The Canadiens will depart California after one final practice here on Monday having won two games and lost this one, which, on the surface, appears like a successful trip. But really, in terms of defensive play and limiting chances, the one game the Canadiens lost might have been their most successful one, defensively at least, with wins against the Anaheim Ducks and the lowly San Jose Sharks littered with defensive breakdowns and scoring opportunities being doled out like Halloween candy.
“I don’t think we’ve played our best. We won two. We can be better for sure, and we kind of got exposed with that today,” Suzuki said. “We did a lot of video and stuff. We didn’t play the way we want to play. Came out with some wins, but we needed to be a lot better tonight against a really good team.”
Gallagher wasn’t quite as harsh.
“It’s hard to completely dominate teams for 60 minutes,” he said. “There’s parts of the last two games that we really liked, and there’s parts that we don’t and we need to correct. Speaking of tonight, tough team to play against, they take away your time and space. I thought the effort was there, the execution, it’s tough, especially playing in their building. The first goal would have helped, it would have forced them to open up a bit.”
Speaking of which ...
At one point in the second period, Mike Matheson had the puck in his own zone, looked up and saw five Kings players in the neutral zone. So, he waited, except the Canadiens were trailing at the time, and wasting time would only help the Kings. So he tried to attack that one-three-one trap, and failed.
It was somewhat reminiscent of what happened 12 years earlier, when the Philadelphia Flyers faced Guy Boucher’s Tampa Bay Lightning and simply sat back, waiting for the Lightning to break their trap and forecheck. And the lead “forechecker” waiting at the Flyers blue line in this clip is none other than Martin St. Louis.
“I would have liked to be leading by a goal and stand behind our net the rest of the game,” St. Louis said after the game.
It’s a funny line considering the above clip, but from the sounds of it, this is something that was actually brought up in the Canadiens room prior to this game.
“Marty was on that team. Marty was on the ice if you watch the clip,” Gallagher said. “If we had a lead, you would have seen it.”
As for whether Matheson considered doing it, just sitting there waiting for the Kings to act, he said the game situation did not allow for it.
“You can’t do it when you’re down. I think we would have considered it (if) we were up,” he said. “But that’s the nature of that game, you give up a goal or two and they’re just kind of sitting in it.”
The thing about such a disciplined trap like that is the Canadiens had to be just as disciplined in breaking it.

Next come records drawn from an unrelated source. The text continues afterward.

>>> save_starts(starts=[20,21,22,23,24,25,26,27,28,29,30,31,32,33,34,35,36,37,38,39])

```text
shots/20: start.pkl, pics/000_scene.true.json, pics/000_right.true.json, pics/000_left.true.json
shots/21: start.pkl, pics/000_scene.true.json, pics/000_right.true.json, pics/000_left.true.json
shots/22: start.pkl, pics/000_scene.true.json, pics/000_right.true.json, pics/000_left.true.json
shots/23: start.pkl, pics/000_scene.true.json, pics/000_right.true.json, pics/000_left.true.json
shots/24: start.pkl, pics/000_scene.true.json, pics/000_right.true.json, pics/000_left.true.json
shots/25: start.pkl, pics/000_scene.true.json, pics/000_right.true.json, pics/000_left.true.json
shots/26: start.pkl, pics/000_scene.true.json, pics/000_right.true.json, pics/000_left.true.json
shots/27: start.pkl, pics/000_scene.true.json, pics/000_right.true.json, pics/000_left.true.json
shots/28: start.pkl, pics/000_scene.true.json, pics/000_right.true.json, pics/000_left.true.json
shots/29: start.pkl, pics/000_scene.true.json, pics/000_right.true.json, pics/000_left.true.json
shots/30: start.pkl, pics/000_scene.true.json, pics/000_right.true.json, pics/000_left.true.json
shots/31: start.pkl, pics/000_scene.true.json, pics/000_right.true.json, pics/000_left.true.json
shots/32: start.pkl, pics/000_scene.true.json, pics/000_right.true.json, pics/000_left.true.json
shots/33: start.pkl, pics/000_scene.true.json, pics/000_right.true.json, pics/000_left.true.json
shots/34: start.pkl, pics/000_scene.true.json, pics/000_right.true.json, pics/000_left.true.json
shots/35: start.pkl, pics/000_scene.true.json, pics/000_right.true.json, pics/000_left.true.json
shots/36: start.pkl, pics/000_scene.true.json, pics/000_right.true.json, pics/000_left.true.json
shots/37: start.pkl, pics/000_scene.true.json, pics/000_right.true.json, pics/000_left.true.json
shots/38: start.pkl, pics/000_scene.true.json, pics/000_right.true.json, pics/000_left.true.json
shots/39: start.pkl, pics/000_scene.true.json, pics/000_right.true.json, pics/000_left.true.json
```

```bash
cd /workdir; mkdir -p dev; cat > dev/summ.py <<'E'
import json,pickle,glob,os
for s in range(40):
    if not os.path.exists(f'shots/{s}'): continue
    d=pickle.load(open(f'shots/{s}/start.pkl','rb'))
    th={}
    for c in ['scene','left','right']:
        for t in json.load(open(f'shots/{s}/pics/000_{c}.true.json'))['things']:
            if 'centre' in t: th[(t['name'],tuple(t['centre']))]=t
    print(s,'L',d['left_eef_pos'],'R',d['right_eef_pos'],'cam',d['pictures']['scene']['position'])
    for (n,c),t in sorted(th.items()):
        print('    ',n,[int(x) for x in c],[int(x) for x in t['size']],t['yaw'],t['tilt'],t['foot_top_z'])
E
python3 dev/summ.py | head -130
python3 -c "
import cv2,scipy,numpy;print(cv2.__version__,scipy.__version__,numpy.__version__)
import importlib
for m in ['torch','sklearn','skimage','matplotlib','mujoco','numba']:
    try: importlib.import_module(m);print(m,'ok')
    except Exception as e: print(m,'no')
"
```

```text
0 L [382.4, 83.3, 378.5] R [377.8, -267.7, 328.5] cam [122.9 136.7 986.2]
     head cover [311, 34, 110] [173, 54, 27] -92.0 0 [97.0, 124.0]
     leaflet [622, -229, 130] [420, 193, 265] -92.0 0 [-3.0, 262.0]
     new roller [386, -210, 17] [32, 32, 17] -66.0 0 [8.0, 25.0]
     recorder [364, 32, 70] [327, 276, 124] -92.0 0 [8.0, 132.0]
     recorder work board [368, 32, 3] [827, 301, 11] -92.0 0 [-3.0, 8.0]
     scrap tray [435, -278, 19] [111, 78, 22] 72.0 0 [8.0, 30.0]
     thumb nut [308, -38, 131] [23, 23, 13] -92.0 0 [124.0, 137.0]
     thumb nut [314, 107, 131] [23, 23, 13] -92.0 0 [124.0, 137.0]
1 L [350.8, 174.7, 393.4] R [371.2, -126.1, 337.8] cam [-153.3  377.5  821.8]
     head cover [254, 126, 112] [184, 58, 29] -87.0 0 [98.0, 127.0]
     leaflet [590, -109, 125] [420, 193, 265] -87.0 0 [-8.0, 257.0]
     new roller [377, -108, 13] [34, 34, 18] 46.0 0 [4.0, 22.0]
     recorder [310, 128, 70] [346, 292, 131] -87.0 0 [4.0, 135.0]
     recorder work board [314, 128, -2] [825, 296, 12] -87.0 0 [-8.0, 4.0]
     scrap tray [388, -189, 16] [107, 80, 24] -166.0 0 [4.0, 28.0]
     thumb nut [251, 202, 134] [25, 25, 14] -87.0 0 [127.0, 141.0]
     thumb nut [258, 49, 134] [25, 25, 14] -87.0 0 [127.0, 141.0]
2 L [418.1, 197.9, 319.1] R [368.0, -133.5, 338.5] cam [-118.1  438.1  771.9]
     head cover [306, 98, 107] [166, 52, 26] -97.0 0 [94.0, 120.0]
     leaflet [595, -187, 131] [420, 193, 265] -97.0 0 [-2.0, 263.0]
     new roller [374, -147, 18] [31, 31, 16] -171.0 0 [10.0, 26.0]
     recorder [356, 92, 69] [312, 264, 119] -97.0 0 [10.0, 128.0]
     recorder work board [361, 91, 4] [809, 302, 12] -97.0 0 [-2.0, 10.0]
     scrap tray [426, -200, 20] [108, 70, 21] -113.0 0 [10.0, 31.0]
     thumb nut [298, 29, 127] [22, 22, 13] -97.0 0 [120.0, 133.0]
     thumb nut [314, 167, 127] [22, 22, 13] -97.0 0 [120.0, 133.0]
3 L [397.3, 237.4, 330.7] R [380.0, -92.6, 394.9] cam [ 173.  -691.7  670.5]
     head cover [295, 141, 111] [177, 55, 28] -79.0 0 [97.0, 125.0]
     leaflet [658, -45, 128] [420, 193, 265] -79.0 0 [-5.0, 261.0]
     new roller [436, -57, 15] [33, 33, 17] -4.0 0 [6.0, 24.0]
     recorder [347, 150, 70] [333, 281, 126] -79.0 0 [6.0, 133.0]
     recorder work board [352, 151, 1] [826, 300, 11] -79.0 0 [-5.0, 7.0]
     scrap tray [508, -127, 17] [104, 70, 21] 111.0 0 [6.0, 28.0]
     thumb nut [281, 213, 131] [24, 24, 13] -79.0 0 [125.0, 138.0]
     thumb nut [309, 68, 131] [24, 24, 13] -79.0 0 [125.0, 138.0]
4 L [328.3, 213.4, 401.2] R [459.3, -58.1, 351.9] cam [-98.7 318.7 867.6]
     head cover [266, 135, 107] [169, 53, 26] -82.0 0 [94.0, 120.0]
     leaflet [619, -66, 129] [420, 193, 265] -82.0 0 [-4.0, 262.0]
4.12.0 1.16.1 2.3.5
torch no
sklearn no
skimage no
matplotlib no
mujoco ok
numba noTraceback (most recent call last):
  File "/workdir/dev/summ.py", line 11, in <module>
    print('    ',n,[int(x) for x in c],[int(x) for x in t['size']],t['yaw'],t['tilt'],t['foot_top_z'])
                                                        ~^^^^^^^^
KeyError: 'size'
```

“They’re really good at it,” Matheson said. “You have to stay very patient against it and know that your level of what’s successful isn’t going to be, like a clean entry, hit the D late for a shot. That’s not going to be what you’re getting. You’re getting, you’re breaking it, getting in the zone, and then going to work. So I think you have to stay patient and know it’s going to be a game like that.”
It’s difficult not to think of the lost opportunity here, that a team coached by St. Louis would sit back and wait in their own end with the puck against a one-three-one neutral zone trap if only the Canadiens were able to get a lead.
That really would have been the perfect, viral capper on a trip through California that had two wins and one loss, some ups and downs, but didn’t really answer many of the questions that faced the Canadiens when they arrived.